Она не ответила. Сердце, привычно сжатое за столько лет, разжималось — неловко, болезненно, как будто вросло в грудную клетку.
— Я родила тогда, Павлуша. В тот день, когда она умерла. Я лежала под капельницей, один врач в роддоме был. Я думала, ты поймёшь…
Он посмотрел на неё, и в глазах — не обвинение, не злость, а что-то другое. Печаль, как у старой собаки, брошенной, но всё равно верной.
— Не знал.
VI. Мать
На третий день она взяла его под руку и повела в сад. Сад был заросший, яблоня скособочилась, сирень вымерзла. Он шагал тяжело, но шагал.
— Сюда она меня выводила, — сказал он вдруг. — После школы. Садились вот тут, на бревне. Говорила: "Ты у меня умный, Павлуша. Не то что сестра. Упрямая…"
— А мне говорила наоборот. Что ты слабый, а я — сила семьи.
— Нас стравили, Лиза.
— А мы позволили.
Он сел на бревно. Помолчал.
— Она ведь нас любила.
— По-своему.
— По-своему. И, может, как умела.
Сад шептал листвой. И казалось, сама мать стояла рядом — в старом халате, с фартуком, в котором всегда был огурец или пряник. И не знала, что своим страхом, своим желанием удержать — разбила.
VII. Прощение
Вечером, когда тени легли по углам, она подсела к нему и, не глядя, положила руку на его сухую ладонь.
— Прости.
Он сжал её пальцы.
— И ты меня.
— Нам ещё немного осталось, Павлуша. Давай хоть в конце — по-человечески.

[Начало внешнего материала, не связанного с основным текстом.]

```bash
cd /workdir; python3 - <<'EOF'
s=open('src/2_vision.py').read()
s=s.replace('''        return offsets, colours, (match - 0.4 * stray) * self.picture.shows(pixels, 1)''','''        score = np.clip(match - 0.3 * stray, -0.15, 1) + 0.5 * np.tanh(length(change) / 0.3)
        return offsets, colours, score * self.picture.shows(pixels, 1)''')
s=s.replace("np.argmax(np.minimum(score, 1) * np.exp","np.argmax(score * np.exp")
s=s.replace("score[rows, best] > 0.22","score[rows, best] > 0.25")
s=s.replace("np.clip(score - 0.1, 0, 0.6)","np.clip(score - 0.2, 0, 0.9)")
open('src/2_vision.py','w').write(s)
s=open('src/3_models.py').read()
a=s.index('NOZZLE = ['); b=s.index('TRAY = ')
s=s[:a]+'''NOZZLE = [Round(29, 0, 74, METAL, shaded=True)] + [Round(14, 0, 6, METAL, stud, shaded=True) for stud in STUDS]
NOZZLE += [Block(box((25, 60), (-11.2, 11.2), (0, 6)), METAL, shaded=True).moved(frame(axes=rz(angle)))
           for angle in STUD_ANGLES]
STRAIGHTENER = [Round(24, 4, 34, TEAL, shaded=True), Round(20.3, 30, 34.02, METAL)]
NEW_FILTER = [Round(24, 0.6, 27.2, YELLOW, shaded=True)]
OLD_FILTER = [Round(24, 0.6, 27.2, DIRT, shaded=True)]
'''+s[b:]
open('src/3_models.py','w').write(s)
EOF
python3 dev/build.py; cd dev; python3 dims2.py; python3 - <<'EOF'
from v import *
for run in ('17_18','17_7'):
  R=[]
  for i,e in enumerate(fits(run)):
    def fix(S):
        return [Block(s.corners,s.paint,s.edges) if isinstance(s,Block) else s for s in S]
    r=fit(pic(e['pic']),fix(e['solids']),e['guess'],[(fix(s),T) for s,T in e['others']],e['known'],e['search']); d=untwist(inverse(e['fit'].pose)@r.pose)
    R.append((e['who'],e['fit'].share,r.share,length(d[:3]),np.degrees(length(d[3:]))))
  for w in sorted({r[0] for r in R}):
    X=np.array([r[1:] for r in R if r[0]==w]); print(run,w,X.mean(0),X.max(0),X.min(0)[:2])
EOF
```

Он тихо кивнул. И долго смотрел на неё, как будто запоминал. А потом сказал:
— Расскажешь мне, какой он — твой сын?
Она улыбнулась. Слёзы текли, а улыбка держалась.
— Добрый. На тебя похож.
VIII. Свет
На пятый день он не проснулся. Лежал — как мальчик, уставший от игр. Спокойный, посеребрённый, с платком под щекой. Она села рядом. Тихо, не рыдая — просто вытирая лицо от слез.
А потом вышла в сад, опустилась на то самое бревно, и долго смотрела в небо.
И ей казалось — из окна смотрит мать. И машет рукой. И впервые — без упрёка.